Google acquisition target Motorola Mobility Oct. 27 reported weaker-than-anticipated Android smartphone and tablet sales, including only 100,000 Xoom tablets.
Motorola, which is in the process of being acquired by
Google (NASDAQ:GOOG) for $12.5 billion, reported earnings of $3.26 billion on
12 cents per share. While this was an 11 percent boost from a year ago, it fell
short of Wall Street analysts' consensus of $3.37 billion on 6 cents per
share.
Motorola boosted smartphones sales by 9.1 percent for Q3,
as sales of its first Atrix handset, the Droid 3 and other smartphones grew by
400,000 units. Jefferies & Co. analyst Peter Misek had been modeling
Motorola to report sales of 5.1 million smartphones for the quarter.

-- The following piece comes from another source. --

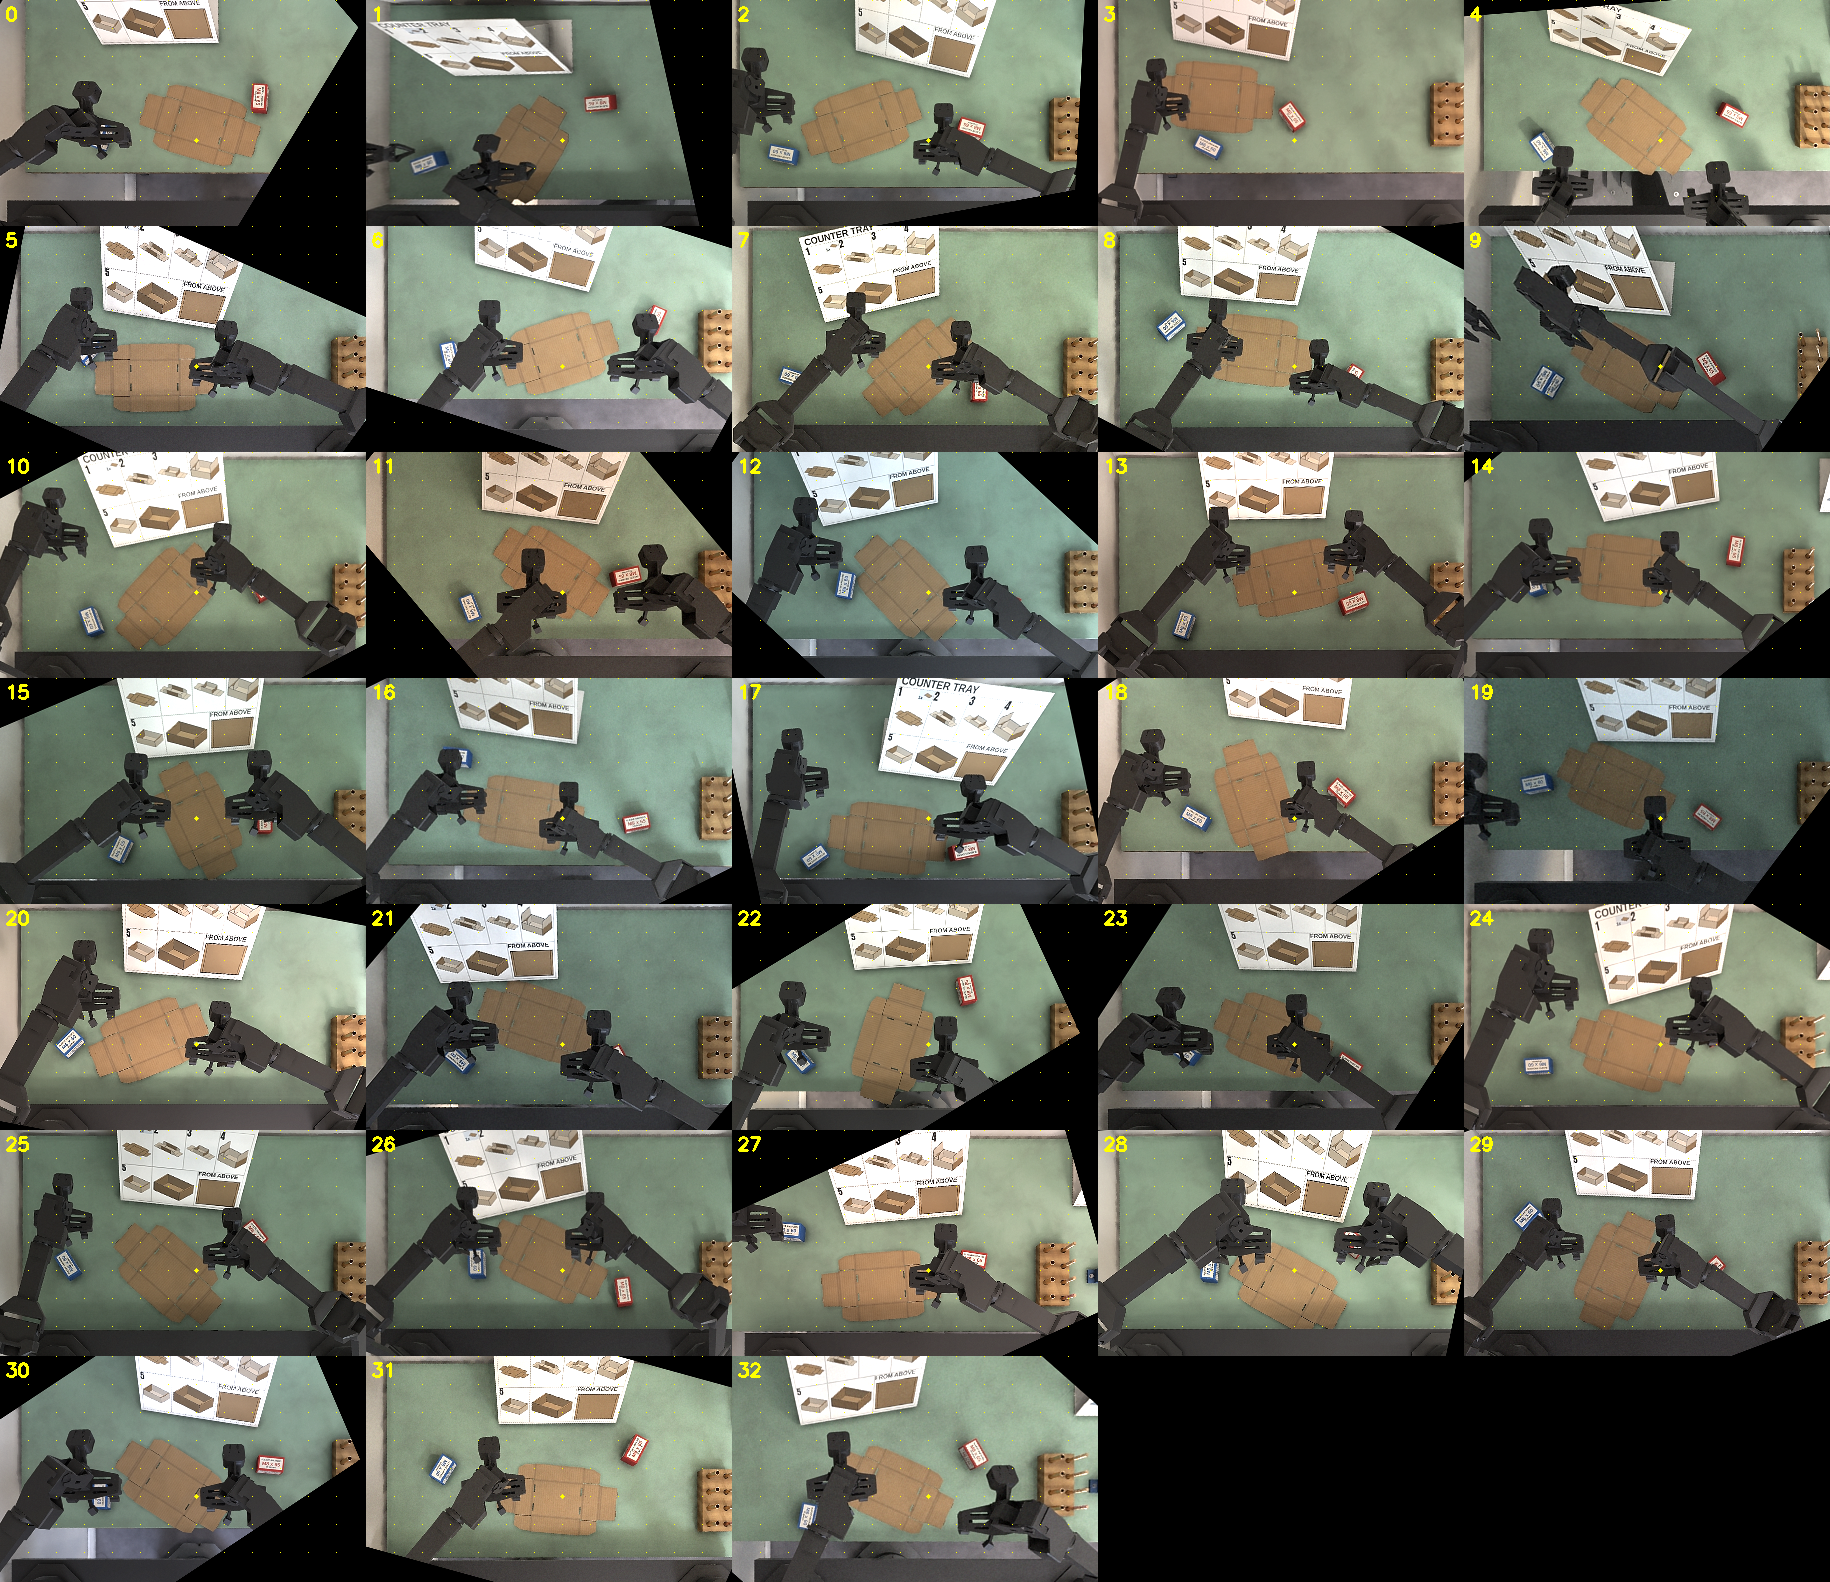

The weaker-than-expected showing could mean the company
won't meet its projected target of 21 million to 23 million smartphone sales
for 2011, noted Susquehanna Research analyst Jeffrey Fidacaro, who was
expecting 5.5 million Android sales and suggested that the company lost 30
basis points of worldwide smartphone market share to Samsung, HTC and others.
However, Fidacaro also allowed that Motorola could get a
nice boost in the fourth quarter from full quarter sales of the high-end Droid Bionic handset, as well as the
launch of the Droid Razr, a 7.1-inch-thin Android handset that will go on sale
Nov. 10.
At 100,000 units, Motorola's Xoom sales were atrocious
against even the company's own Q2 sales of 440,000 Xoom slates. By comparison,
Apple sold 11.1 million iPads in its third quarter. Misek, who had been expecting
300,000 Xoom unit sales, said HP's $99 TouchPad firesale hurt
Motorola.
The tablet maker even launched a 4G LTE Xoom in September
and a discounted "family edition" Xoom earlier this month, but failed to spark
sufficient interest for the first Honeycomb tablet in the market.
While Motorola is reportedly working to roll out two new 4G
LTE Xoom machines this holiday, it won't
get any easier for the Xoom.
Misek also expects Amazon's Kindle Fire to squeeze the
Xoom in Q4.
The Fire, which will launch Nov. 15 for $199, could sell up to 5 million units during the holiday season.